The Shoe that Grows: Adjustable shoes for children in poverty
by Miraç Tapan
ISTANBULApr 26, 2015 - 12:00 am GMT+3
by Miraç Tapan
Apr 26, 2015 12:00 am
An American inventor designed expandable shoes for children living in extreme poverty in Africa. To keep needy children healthy and happy, ‘The Shoe That Grows' campaign currently distributes shoes in Ecuador, Haiti, Ghana and Kenya
Having no shoes to wear is one of the many problems of children living in poverty. Nearly, 300 million children around the world have no shoes to wear or they have no other choice than to wear shoes that no longer fit their feet. Due to the lack of proper footwear, many of them are injured or infected by soil-transmitted parasites and diseases. American inventor and philanthropist Kenton Lee came up with the idea of a shoe that grows in size as children grow in years after seeing a girl in a white dress wearing shoes that were too small for her feet while he was working as a volunteer in Nairobi, Kenya in 2007. He then designed sandals that can be adjusted to accommodate up to five different sizes of feet and last at least five years.
In 2009, Lee founded an NGO called "Because International," which aims to lend an ear to the problems of those who are living in poverty and create innovative solutions to offer them better lives.
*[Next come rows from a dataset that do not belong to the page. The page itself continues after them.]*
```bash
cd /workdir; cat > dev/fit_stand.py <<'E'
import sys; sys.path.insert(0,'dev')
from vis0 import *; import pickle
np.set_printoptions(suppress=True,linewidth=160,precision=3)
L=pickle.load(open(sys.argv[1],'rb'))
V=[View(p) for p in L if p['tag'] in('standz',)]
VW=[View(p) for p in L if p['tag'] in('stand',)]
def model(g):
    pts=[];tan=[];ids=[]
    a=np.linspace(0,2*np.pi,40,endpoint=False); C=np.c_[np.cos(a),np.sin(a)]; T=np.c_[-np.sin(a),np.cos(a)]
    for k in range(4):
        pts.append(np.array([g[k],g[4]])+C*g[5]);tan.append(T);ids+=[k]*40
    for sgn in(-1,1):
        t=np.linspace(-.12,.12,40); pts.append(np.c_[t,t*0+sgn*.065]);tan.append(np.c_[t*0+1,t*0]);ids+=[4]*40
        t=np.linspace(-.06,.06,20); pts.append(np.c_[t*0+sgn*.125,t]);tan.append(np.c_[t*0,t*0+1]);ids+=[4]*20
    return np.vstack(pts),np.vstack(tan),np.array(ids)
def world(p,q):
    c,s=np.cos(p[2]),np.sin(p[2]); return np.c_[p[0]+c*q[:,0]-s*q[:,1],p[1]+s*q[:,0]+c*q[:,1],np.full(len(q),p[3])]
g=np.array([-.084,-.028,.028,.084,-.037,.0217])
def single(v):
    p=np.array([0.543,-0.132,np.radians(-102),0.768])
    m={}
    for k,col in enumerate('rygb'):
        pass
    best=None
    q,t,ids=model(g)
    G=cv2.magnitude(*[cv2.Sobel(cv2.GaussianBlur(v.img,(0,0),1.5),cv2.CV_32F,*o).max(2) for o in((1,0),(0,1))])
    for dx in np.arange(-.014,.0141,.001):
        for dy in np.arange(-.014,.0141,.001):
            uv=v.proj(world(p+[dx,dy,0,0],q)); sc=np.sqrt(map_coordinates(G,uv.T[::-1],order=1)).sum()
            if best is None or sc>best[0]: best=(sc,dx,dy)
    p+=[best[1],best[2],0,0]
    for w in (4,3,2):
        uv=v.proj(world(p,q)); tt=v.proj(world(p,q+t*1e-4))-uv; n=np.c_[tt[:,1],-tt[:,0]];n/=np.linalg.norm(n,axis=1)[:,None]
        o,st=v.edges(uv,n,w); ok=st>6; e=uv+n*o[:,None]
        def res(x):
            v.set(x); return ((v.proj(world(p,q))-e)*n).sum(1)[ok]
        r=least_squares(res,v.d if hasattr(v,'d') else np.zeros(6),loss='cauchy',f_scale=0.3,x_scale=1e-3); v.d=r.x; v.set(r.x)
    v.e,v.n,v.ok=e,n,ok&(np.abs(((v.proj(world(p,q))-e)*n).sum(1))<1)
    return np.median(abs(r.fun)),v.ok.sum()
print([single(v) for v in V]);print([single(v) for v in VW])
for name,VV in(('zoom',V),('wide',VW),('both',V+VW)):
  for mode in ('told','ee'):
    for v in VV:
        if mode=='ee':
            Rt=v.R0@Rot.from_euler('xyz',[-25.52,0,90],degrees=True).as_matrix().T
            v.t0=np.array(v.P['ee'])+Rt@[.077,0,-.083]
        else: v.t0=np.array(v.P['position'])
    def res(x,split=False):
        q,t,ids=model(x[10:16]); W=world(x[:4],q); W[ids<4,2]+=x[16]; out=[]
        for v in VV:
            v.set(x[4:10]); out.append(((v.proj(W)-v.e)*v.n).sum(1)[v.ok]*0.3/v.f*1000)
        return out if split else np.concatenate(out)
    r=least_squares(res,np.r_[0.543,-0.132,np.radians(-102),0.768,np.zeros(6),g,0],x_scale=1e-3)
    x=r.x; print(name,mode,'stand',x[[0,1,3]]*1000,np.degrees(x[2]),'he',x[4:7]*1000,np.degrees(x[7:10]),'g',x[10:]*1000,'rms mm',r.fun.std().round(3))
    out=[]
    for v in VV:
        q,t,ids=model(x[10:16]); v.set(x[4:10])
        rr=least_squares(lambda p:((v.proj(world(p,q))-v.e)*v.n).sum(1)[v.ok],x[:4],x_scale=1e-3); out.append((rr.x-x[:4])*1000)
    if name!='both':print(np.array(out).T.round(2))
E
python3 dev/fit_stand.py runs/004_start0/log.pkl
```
In order to make his dreams come true, Lee contacted with Gary Pitman, a footwear designer who used to work with the prominent sportswear companies, and asked him to join hands for children with no shoes.
In one of his interviews Lee said not having shoes are not a big problem for children in Africa. "If kids did not have shoes, they are just running around barefoot and they are happy and they are fine." However, the problem occurs when they get serious cuts and infections; they get sick, miss school and cannot support their families. Considering that 576 million people around the world suffer from hookworm, which is a parasite that entering the body through bare feet and affects the small intestine and lung, Lee's growing shoes intend to solve one of the biggest problems of African children, offering them a better chance to spend a healthy and more comfortable childhood. Although millions of donations, including shoes, are made for Africa, children usually outgrow those donated attires and are left with nothing to wear once again. The Shoe that Grows project challenges this by allowing children to adjust their footwear as they grow.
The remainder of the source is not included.